In any case, while this guy, whose name by the way is Stingaciu Alexandru, is like one of those Indian snake charmers with his clarinet. Soon a guy comes round the corner with dancing shoes on. No kidding, he dances. By himself. Then, along comes a big guy, a guy who dwarfs him. You can see the dwarfage in the bad picture up there I think. I took it with my iPod. It is not a Hasselblad.
Then He starts dancing. I mean, when have you seen such a thing in the US? Men do not do that. Women! Oh, my yes. But men? A pair of them? Not a chance. (I mean, you might see that in San Francisco, but they’d be dancing with each other. These guys were dancing with no one in particular. Ok, so the dancing is a sort of rhythmic if not spastic shuffling. But still.)
Then the big guy starts singing. He is less proud of his singing than his dancing. (Suprise!) He is crooning away but you can hardly tell. The guy next to him might have heard him better because he heads into the bar.
He orders a “cafe correto”. That’s (usually) a shot of espresso and a few drops of liquor. He asks for Sambuca. Ah, my fave. She pours. And pours. The cup is full. He drinks it. From afar and with the wind blowing in the opposite direction he smells like a fennel distillery.
And now you know the secret of getting a good coffee at a bad coffee bar.
But Stingaciu Alexandru is quite something with his clarinet. He interacts with babies in carriages without skipping a beat. Benny Goodman, eat your heart out; you could be on a street in Italy surrounded by a couple of old guys shuffling to and fro, one who is three sheets to the wind on account of the coffee and the other who thinks he is Dean Martin—if only you were alive.

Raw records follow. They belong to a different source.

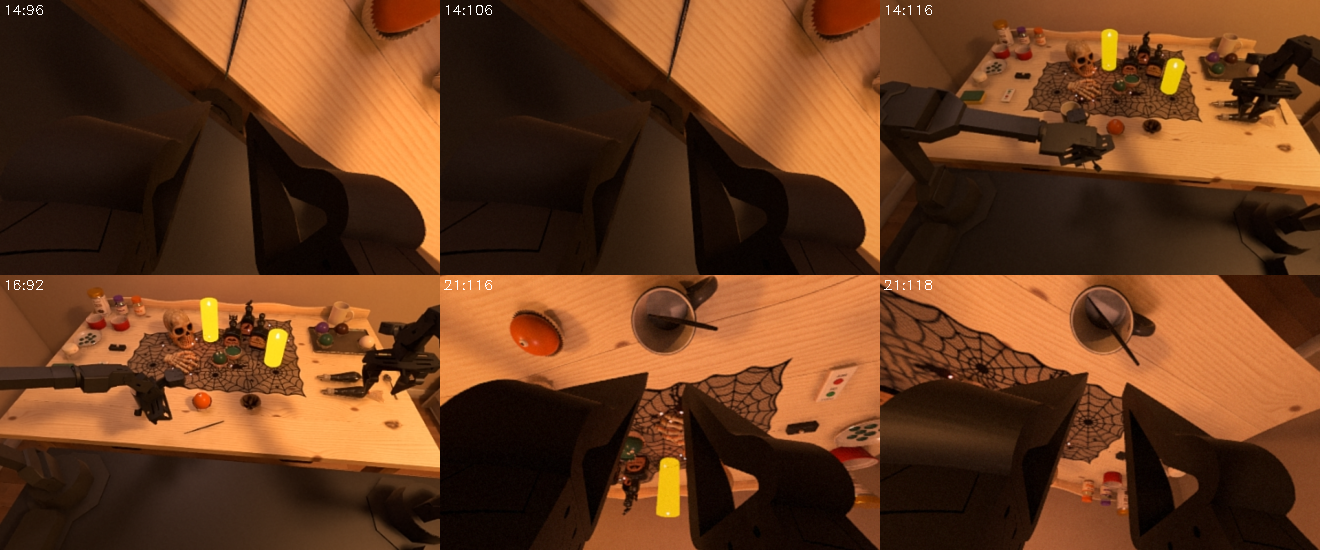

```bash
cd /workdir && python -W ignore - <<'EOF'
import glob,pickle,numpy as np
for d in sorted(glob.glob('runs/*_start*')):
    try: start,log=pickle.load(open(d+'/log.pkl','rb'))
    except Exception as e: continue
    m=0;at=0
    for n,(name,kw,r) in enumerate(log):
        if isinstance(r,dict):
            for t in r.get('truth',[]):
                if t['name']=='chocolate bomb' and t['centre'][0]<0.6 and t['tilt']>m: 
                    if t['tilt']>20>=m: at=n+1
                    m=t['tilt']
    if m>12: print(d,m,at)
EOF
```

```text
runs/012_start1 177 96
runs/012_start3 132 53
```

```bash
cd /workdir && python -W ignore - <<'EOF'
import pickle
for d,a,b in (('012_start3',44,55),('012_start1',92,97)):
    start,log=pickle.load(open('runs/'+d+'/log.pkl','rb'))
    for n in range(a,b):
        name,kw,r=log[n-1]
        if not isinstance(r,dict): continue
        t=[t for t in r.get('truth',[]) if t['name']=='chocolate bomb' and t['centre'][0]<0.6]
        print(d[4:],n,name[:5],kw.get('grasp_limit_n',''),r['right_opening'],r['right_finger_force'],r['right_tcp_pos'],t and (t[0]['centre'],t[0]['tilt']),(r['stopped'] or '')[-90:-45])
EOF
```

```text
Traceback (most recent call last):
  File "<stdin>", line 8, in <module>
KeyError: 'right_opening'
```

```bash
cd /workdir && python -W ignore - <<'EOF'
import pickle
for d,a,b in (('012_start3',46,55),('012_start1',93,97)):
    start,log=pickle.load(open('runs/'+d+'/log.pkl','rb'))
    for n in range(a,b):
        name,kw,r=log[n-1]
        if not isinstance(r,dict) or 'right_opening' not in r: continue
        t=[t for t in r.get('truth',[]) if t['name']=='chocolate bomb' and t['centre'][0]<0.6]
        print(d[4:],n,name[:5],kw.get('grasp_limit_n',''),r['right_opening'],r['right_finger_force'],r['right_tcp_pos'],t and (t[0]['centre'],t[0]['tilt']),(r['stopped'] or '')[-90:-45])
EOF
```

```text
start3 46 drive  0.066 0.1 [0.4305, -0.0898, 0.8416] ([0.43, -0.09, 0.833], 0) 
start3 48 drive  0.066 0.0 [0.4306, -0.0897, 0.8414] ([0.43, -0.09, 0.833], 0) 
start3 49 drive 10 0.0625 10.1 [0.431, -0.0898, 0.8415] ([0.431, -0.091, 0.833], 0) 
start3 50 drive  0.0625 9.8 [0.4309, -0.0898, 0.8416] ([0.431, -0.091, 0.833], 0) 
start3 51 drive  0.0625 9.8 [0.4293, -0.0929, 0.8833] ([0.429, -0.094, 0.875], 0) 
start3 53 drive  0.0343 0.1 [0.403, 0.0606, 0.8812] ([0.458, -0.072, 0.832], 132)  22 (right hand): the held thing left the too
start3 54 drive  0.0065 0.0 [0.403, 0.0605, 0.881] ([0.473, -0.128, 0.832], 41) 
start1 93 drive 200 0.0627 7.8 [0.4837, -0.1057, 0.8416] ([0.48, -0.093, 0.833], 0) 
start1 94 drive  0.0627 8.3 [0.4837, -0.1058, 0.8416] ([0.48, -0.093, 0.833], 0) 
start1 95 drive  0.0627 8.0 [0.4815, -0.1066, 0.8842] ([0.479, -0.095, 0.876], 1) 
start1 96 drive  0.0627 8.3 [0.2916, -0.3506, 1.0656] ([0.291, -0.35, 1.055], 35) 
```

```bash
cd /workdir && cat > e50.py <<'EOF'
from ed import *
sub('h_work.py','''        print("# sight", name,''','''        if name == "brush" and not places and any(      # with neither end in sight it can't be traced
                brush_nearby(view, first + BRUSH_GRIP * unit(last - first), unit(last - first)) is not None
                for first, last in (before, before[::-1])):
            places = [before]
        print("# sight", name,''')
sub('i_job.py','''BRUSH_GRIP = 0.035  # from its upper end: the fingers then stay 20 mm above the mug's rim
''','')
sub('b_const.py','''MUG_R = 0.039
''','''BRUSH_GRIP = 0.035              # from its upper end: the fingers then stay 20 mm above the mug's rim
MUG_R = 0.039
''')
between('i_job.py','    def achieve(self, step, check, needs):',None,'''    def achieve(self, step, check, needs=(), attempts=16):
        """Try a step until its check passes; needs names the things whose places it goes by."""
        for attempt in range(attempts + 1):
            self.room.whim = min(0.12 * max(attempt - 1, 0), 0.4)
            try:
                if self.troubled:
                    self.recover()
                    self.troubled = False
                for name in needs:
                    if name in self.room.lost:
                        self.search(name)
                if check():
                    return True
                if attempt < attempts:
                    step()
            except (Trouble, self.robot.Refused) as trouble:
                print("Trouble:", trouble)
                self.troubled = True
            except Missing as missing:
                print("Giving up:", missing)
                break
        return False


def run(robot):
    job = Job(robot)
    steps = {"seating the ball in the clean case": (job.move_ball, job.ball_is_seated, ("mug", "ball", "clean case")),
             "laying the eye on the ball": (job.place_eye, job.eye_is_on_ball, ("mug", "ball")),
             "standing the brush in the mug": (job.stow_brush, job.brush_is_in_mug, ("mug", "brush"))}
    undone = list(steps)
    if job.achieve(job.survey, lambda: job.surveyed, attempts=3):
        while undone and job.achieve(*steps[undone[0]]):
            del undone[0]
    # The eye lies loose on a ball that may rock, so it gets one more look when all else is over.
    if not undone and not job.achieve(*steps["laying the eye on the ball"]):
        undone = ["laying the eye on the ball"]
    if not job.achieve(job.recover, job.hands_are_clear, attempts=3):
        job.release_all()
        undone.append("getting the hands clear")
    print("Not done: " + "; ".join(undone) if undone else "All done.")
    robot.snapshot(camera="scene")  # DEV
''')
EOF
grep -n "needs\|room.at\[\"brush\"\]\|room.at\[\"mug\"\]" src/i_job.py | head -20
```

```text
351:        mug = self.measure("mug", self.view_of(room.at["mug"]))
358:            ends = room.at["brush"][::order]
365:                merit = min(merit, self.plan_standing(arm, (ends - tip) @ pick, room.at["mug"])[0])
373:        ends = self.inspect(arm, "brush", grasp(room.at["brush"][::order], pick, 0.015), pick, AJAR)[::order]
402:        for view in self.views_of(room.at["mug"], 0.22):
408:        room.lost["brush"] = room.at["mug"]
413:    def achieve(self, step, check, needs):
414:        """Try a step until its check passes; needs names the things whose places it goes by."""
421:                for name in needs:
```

But in the end there is sadness. No women throw themselves at this dynamic duo. No one claps when the music stops. Even the babies seem oblivious to the man with the horn.
So we buy his CD. It cost 10 Euros. We are listening to it now. Nice.
■ 21 April 2013 by James Martin
We had seen the village stretched out under the mountains, the sun playing on its rooftops. Idyllic, you might think to say.
So, we decided to take a detour from the tourist “must sees” in the Abruzzo’s Gran Sasso to visit this little stretched-out village in the Province of L’Aquila. Tired from the zig-zag drive, we parked the car in the shade of the little trees that lined the town square, across from an old man taking in the sun from his doorway.
“Not many come anymore.” he said, his Italian words heavily influenced by the local dialect. Our eyes met. I nodded but I said nothing.
We found a sign pointed to the centro storico and headed through the gate. Eeriness was everywhere. Each arch was propped by what we’d come to see everywhere in the province, wooden skeletons designed to keep it all from falling down manufactured by the Vigili del Fuoco. VVF. The fire watchers. “VVF Roma”, “VVF Bergamo”. They came from all over to prop up the villages of the Abruzzo.
From the earthquake. Four years past.
Rocks from house walls studded the little walkways. Stairs led nowhere. There was an eerie silence. We were glad when we had a chance to exit the dead city.
“Oh, you can’t go there.” he said, staring into my eyes for a few seconds. “Oh, then you’ve seen it,” he said, realizing we’d breached the forbidden boundary.
“What a terrible thing. Four years! A ghost town!”
He shakes his head, then turns the conversation to Boston. “Crazy, bombing like that! They found a man! Crazy doing things like that!”
It was as if he was looking for a way to neutralize the event by sharing another. It was a crazy thing the earth was doing. It was a crazy thing we were doing to the earth; to each other.
There was nothing more to say.
This is the view that brought us to Castelvecchio Calvisio. Scenes from “The American” were set there. The historic center is almost oval, like a teaspoon. There is no one there now.